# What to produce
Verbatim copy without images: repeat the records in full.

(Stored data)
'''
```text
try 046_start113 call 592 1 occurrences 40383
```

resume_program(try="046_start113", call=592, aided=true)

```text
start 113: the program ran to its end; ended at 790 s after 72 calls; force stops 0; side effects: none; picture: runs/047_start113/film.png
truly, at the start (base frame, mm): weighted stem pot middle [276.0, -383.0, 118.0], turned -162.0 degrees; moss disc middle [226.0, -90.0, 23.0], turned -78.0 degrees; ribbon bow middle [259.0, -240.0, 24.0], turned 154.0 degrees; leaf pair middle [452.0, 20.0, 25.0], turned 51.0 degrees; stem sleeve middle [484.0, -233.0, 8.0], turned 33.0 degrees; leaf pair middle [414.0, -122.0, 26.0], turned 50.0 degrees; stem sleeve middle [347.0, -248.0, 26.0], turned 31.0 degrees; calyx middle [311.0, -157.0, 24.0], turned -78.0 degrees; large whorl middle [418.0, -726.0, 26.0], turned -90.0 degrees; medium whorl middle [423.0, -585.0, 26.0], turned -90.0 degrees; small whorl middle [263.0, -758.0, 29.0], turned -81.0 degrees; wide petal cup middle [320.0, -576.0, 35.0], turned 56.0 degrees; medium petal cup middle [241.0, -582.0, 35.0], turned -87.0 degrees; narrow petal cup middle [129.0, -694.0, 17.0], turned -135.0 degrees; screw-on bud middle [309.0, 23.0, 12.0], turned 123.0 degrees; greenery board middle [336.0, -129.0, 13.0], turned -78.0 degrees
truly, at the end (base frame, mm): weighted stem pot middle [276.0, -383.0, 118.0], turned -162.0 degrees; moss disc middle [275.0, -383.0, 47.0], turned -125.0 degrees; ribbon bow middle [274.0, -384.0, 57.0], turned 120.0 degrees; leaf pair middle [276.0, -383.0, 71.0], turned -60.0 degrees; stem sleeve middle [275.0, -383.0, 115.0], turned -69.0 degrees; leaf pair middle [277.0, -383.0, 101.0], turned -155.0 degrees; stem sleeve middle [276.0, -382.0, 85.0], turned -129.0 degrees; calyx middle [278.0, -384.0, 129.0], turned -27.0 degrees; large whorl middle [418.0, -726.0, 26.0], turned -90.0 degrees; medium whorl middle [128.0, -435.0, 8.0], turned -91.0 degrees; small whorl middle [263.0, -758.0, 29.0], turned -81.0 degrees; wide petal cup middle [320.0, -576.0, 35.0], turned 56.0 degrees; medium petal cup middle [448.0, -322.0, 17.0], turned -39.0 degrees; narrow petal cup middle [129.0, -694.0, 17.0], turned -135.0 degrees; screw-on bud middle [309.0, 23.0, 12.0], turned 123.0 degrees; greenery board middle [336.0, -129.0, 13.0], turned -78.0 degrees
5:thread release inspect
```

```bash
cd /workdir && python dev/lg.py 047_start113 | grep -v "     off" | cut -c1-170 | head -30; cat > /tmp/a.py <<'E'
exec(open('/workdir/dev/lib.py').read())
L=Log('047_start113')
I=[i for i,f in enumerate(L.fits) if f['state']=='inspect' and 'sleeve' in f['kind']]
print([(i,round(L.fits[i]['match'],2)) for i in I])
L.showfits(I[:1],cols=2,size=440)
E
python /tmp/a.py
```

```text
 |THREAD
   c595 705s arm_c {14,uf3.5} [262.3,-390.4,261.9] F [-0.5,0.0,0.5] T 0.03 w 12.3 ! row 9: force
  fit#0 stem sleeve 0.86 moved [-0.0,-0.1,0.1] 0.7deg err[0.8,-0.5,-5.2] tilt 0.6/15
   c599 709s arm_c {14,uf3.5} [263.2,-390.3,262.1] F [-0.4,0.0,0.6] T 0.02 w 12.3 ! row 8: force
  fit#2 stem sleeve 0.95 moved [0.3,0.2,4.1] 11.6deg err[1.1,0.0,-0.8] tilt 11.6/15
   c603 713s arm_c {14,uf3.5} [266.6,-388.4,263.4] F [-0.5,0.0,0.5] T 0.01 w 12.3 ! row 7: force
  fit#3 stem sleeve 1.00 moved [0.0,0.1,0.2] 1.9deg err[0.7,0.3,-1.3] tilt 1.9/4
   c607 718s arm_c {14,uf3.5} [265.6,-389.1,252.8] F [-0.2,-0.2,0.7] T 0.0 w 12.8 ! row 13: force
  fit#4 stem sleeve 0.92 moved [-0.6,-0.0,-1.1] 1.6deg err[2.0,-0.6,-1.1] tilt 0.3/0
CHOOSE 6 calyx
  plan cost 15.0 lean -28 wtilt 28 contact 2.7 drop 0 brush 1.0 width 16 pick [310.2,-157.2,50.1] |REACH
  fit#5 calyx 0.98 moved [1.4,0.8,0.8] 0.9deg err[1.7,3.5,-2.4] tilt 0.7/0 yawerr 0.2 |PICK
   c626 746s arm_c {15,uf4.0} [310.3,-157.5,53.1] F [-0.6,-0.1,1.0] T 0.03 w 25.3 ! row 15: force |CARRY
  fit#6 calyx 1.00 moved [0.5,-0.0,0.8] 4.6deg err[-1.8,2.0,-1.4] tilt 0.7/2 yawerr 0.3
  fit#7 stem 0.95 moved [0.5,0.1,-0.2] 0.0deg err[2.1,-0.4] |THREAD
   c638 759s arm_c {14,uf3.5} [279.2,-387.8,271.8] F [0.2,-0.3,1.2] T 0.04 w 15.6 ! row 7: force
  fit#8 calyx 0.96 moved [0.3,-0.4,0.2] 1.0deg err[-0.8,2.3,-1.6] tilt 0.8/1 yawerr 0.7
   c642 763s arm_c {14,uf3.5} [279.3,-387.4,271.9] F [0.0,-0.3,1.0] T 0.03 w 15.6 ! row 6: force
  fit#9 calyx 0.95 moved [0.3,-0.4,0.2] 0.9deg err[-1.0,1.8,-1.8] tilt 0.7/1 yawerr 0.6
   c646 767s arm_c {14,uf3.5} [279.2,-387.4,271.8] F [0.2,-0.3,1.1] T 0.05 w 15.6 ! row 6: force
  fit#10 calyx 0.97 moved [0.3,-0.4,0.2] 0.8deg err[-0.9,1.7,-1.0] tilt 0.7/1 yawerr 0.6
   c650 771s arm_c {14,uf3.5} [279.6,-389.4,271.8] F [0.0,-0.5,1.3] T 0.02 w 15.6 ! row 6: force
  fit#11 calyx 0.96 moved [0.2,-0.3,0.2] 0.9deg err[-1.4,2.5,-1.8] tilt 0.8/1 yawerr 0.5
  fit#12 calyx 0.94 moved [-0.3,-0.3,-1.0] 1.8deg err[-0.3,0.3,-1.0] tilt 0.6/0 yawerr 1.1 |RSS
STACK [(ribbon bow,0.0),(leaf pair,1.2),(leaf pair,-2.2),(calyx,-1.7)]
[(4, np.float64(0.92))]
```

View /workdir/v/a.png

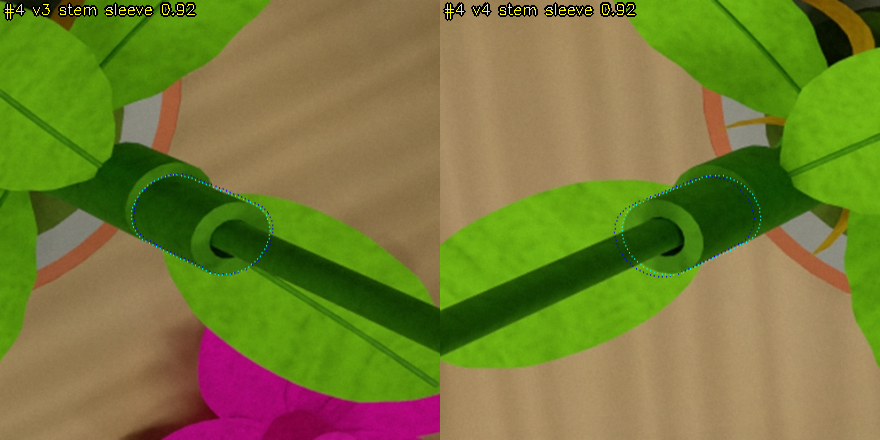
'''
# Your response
```text
try 046_start113 call 592 1 occurrences 40383
```

resume_program(try="046_start113", call=592, aided=true)

```text
start 113: the program ran to its end; ended at 790 s after 72 calls; force stops 0; side effects: none; picture: runs/047_start113/film.png
truly, at the start (base frame, mm): weighted stem pot middle [276.0, -383.0, 118.0], turned -162.0 degrees; moss disc middle [226.0, -90.0, 23.0], turned -78.0 degrees; ribbon bow middle [259.0, -240.0, 24.0], turned 154.0 degrees; leaf pair middle [452.0, 20.0, 25.0], turned 51.0 degrees; stem sleeve middle [484.0, -233.0, 8.0], turned 33.0 degrees; leaf pair middle [414.0, -122.0, 26.0], turned 50.0 degrees; stem sleeve middle [347.0, -248.0, 26.0], turned 31.0 degrees; calyx middle [311.0, -157.0, 24.0], turned -78.0 degrees; large whorl middle [418.0, -726.0, 26.0], turned -90.0 degrees; medium whorl middle [423.0, -585.0, 26.0], turned -90.0 degrees; small whorl middle [263.0, -758.0, 29.0], turned -81.0 degrees; wide petal cup middle [320.0, -576.0, 35.0], turned 56.0 degrees; medium petal cup middle [241.0, -582.0, 35.0], turned -87.0 degrees; narrow petal cup middle [129.0, -694.0, 17.0], turned -135.0 degrees; screw-on bud middle [309.0, 23.0, 12.0], turned 123.0 degrees; greenery board middle [336.0, -129.0, 13.0], turned -78.0 degrees
truly, at the end (base frame, mm): weighted stem pot middle [276.0, -383.0, 118.0], turned -162.0 degrees; moss disc middle [275.0, -383.0, 47.0], turned -125.0 degrees; ribbon bow middle [274.0, -384.0, 57.0], turned 120.0 degrees; leaf pair middle [276.0, -383.0, 71.0], turned -60.0 degrees; stem sleeve middle [275.0, -383.0, 115.0], turned -69.0 degrees; leaf pair middle [277.0, -383.0, 101.0], turned -155.0 degrees; stem sleeve middle [276.0, -382.0, 85.0], turned -129.0 degrees; calyx middle [278.0, -384.0, 129.0], turned -27.0 degrees; large whorl middle [418.0, -726.0, 26.0], turned -90.0 degrees; medium whorl middle [128.0, -435.0, 8.0], turned -91.0 degrees; small whorl middle [263.0, -758.0, 29.0], turned -81.0 degrees; wide petal cup middle [320.0, -576.0, 35.0], turned 56.0 degrees; medium petal cup middle [448.0, -322.0, 17.0], turned -39.0 degrees; narrow petal cup middle [129.0, -694.0, 17.0], turned -135.0 degrees; screw-on bud middle [309.0, 23.0, 12.0], turned 123.0 degrees; greenery board middle [336.0, -129.0, 13.0], turned -78.0 degrees
5:thread release inspect
```

```bash
cd /workdir && python dev/lg.py 047_start113 | grep -v "     off" | cut -c1-170 | head -30; cat > /tmp/a.py <<'E'
exec(open('/workdir/dev/lib.py').read())
L=Log('047_start113')
I=[i for i,f in enumerate(L.fits) if f['state']=='inspect' and 'sleeve' in f['kind']]
print([(i,round(L.fits[i]['match'],2)) for i in I])
L.showfits(I[:1],cols=2,size=440)
E
python /tmp/a.py
```

```text
 |THREAD
   c595 705s arm_c {14,uf3.5} [262.3,-390.4,261.9] F [-0.5,0.0,0.5] T 0.03 w 12.3 ! row 9: force
  fit#0 stem sleeve 0.86 moved [-0.0,-0.1,0.1] 0.7deg err[0.8,-0.5,-5.2] tilt 0.6/15
   c599 709s arm_c {14,uf3.5} [263.2,-390.3,262.1] F [-0.4,0.0,0.6] T 0.02 w 12.3 ! row 8: force
  fit#2 stem sleeve 0.95 moved [0.3,0.2,4.1] 11.6deg err[1.1,0.0,-0.8] tilt 11.6/15
   c603 713s arm_c {14,uf3.5} [266.6,-388.4,263.4] F [-0.5,0.0,0.5] T 0.01 w 12.3 ! row 7: force
  fit#3 stem sleeve 1.00 moved [0.0,0.1,0.2] 1.9deg err[0.7,0.3,-1.3] tilt 1.9/4
   c607 718s arm_c {14,uf3.5} [265.6,-389.1,252.8] F [-0.2,-0.2,0.7] T 0.0 w 12.8 ! row 13: force
  fit#4 stem sleeve 0.92 moved [-0.6,-0.0,-1.1] 1.6deg err[2.0,-0.6,-1.1] tilt 0.3/0
CHOOSE 6 calyx
  plan cost 15.0 lean -28 wtilt 28 contact 2.7 drop 0 brush 1.0 width 16 pick [310.2,-157.2,50.1] |REACH
  fit#5 calyx 0.98 moved [1.4,0.8,0.8] 0.9deg err[1.7,3.5,-2.4] tilt 0.7/0 yawerr 0.2 |PICK
   c626 746s arm_c {15,uf4.0} [310.3,-157.5,53.1] F [-0.6,-0.1,1.0] T 0.03 w 25.3 ! row 15: force |CARRY
  fit#6 calyx 1.00 moved [0.5,-0.0,0.8] 4.6deg err[-1.8,2.0,-1.4] tilt 0.7/2 yawerr 0.3
  fit#7 stem 0.95 moved [0.5,0.1,-0.2] 0.0deg err[2.1,-0.4] |THREAD
   c638 759s arm_c {14,uf3.5} [279.2,-387.8,271.8] F [0.2,-0.3,1.2] T 0.04 w 15.6 ! row 7: force
  fit#8 calyx 0.96 moved [0.3,-0.4,0.2] 1.0deg err[-0.8,2.3,-1.6] tilt 0.8/1 yawerr 0.7
   c642 763s arm_c {14,uf3.5} [279.3,-387.4,271.9] F [0.0,-0.3,1.0] T 0.03 w 15.6 ! row 6: force
  fit#9 calyx 0.95 moved [0.3,-0.4,0.2] 0.9deg err[-1.0,1.8,-1.8] tilt 0.7/1 yawerr 0.6
   c646 767s arm_c {14,uf3.5} [279.2,-387.4,271.8] F [0.2,-0.3,1.1] T 0.05 w 15.6 ! row 6: force
  fit#10 calyx 0.97 moved [0.3,-0.4,0.2] 0.8deg err[-0.9,1.7,-1.0] tilt 0.7/1 yawerr 0.6
   c650 771s arm_c {14,uf3.5} [279.6,-389.4,271.8] F [0.0,-0.5,1.3] T 0.02 w 15.6 ! row 6: force
  fit#11 calyx 0.96 moved [0.2,-0.3,0.2] 0.9deg err[-1.4,2.5,-1.8] tilt 0.8/1 yawerr 0.5
  fit#12 calyx 0.94 moved [-0.3,-0.3,-1.0] 1.8deg err[-0.3,0.3,-1.0] tilt 0.6/0 yawerr 1.1 |RSS
STACK [(ribbon bow,0.0),(leaf pair,1.2),(leaf pair,-2.2),(calyx,-1.7)]
[(4, np.float64(0.92))]
```

View /workdir/v/a.png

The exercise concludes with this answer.